Il se releva de la pierre, tout ankylosé d’avoir gardé si longtemps la même position. Il s’approcha du bord de la falaise, s’attendant à voir un grand nombre d’arbres abattus.
Mais il ne vit qu’En-Vérité qui descendait la colline. À quoi avait-il consacré son temps ? À monter voir sans arrêt ce que faisait son ami ? Alvin ne pouvait-il pas se débrouiller tout seul ? Et au lieu des équipes de bûcherons qui auraient dû abattre des arbres, une seule hache était à l’œuvre, et maniée par un homme qui ne participait visiblement pas d’un plan de travail organisé.

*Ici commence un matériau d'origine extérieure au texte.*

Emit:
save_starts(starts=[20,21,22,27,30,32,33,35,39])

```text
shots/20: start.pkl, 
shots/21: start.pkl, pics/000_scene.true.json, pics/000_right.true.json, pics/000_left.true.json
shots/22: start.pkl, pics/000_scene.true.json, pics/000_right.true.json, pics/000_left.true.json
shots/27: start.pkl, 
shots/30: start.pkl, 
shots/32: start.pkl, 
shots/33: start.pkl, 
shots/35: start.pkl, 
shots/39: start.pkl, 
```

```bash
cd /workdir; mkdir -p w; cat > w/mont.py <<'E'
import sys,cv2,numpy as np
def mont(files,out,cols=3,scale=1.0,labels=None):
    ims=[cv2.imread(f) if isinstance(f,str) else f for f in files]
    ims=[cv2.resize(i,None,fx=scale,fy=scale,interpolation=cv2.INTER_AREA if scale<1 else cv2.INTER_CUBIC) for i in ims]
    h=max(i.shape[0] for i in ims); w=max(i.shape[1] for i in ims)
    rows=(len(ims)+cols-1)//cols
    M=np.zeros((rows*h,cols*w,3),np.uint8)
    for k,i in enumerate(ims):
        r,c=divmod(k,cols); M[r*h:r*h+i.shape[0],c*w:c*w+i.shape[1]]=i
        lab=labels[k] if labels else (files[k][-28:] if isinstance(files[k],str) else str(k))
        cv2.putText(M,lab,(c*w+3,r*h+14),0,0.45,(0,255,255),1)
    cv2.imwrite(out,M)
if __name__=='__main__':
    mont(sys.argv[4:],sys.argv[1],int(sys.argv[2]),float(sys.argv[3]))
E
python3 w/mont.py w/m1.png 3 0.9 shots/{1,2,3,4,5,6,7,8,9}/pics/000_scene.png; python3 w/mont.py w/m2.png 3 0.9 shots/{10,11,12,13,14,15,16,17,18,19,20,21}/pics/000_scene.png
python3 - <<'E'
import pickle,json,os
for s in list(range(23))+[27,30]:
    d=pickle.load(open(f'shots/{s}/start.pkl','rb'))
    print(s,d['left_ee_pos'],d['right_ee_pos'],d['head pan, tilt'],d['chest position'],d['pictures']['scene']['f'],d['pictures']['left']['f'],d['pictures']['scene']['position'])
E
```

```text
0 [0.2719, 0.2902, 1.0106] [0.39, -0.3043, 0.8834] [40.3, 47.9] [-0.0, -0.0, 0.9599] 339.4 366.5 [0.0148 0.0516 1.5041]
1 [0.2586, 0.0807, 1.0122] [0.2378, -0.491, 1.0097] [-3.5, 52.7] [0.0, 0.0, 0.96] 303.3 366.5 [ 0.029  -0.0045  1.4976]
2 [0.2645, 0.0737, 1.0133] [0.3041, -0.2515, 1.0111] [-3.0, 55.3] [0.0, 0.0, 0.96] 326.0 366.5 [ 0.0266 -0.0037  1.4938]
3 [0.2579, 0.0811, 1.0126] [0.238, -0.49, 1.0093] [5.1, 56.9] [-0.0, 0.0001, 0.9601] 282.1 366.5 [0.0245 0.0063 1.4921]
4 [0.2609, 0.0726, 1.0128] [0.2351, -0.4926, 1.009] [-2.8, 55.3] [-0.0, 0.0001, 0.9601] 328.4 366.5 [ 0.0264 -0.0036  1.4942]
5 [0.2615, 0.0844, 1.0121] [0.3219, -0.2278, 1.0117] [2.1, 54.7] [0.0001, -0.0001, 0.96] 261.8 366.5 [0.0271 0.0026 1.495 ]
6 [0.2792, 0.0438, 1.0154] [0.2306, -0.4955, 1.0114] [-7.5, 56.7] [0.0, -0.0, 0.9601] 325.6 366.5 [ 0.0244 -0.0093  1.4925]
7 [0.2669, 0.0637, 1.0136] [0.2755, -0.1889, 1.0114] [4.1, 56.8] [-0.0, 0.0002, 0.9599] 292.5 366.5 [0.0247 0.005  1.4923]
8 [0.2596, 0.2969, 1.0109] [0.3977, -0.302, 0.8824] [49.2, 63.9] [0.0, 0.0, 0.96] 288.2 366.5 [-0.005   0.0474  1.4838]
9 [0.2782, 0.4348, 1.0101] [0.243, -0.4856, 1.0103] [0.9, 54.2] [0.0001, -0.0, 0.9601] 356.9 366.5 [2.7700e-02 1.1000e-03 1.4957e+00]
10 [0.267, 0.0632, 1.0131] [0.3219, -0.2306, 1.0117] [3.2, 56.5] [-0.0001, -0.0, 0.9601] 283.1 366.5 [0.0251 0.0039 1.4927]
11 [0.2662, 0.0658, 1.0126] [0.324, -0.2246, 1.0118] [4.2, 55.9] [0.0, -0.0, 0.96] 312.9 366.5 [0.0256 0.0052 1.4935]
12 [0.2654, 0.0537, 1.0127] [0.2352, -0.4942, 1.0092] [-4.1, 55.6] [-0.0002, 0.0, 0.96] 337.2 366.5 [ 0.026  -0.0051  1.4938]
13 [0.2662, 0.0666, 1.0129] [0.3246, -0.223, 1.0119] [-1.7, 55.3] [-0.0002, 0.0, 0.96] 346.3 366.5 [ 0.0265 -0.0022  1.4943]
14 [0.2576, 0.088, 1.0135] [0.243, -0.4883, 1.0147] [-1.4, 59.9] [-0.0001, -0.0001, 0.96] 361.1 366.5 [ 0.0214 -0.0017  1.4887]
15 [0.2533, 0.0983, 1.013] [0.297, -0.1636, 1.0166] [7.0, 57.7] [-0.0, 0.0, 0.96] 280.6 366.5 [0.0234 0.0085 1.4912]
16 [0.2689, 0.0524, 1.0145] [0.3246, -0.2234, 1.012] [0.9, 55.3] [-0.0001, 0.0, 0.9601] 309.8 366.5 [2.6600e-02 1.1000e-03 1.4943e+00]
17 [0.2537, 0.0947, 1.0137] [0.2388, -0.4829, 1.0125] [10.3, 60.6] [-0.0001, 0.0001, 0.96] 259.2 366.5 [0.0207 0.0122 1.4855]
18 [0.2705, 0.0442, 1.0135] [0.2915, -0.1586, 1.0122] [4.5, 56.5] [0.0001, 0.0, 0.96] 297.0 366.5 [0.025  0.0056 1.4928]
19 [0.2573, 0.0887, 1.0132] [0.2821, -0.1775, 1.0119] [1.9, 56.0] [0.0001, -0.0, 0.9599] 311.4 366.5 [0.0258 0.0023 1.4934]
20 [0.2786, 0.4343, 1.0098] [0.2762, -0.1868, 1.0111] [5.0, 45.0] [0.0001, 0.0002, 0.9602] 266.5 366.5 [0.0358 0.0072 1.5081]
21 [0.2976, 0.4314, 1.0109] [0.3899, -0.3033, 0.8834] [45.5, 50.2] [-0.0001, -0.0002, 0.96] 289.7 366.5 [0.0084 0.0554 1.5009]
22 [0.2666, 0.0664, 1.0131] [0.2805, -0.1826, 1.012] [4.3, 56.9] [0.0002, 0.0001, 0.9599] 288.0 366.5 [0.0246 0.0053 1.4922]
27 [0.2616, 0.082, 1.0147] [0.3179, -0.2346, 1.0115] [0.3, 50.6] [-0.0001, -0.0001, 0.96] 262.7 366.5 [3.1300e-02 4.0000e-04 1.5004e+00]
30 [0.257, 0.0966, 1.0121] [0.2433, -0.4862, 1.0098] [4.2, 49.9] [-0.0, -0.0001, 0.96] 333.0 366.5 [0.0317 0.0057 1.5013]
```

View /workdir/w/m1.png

Qu’avait donc fait En-Vérité de sa journée pendant qu’Alvin se démenait pour garder son bébé en vie ?
C’est seulement à l’instant où il allait lancer un cri impatient à l’avocat qu’il nota l’ombre d’En-Vérité, toujours aussi longue devant lui, vers le pied de la colline, vers l’ouest.
C’était encore le matin. Le petit matin. Quelques minutes seulement après qu’En-Vérité eut quitté Alvin. Étrangement, toutes ces heures de travail – et ses muscles endoloris lui disaient qu’il s’agissait forcément d’heures – avaient été comprimées en quelques minutes.
« En-Vérité ! lança-t-il. Attends ! »
L’avocat se retourna et suivit des yeux Alvin qui bondissait, glissait et dérapait le long de la pente pour le rejoindre.
« Qu’est-ce qui se passe ? demanda-t-il.
— Y a longtemps qu’on a causé ? »
En-Vérité le regarda comme s’il était fou. « Trois minutes.
— J’ai réussi, dit Alvin. J’connais pas comment j’ai fait ça, mais durant ces minutes je l’ai fait.
— Fait quoi ?
— L’bébé est né. Il respire. Il est vivant. »
En-Vérité comprit alors. « Que Dieu en soit remercié. Alvin.
— Oui, dit le forgeron. J’remercie Djeu. »
Puis il fondit en larmes et pleura dans les bras de son ami.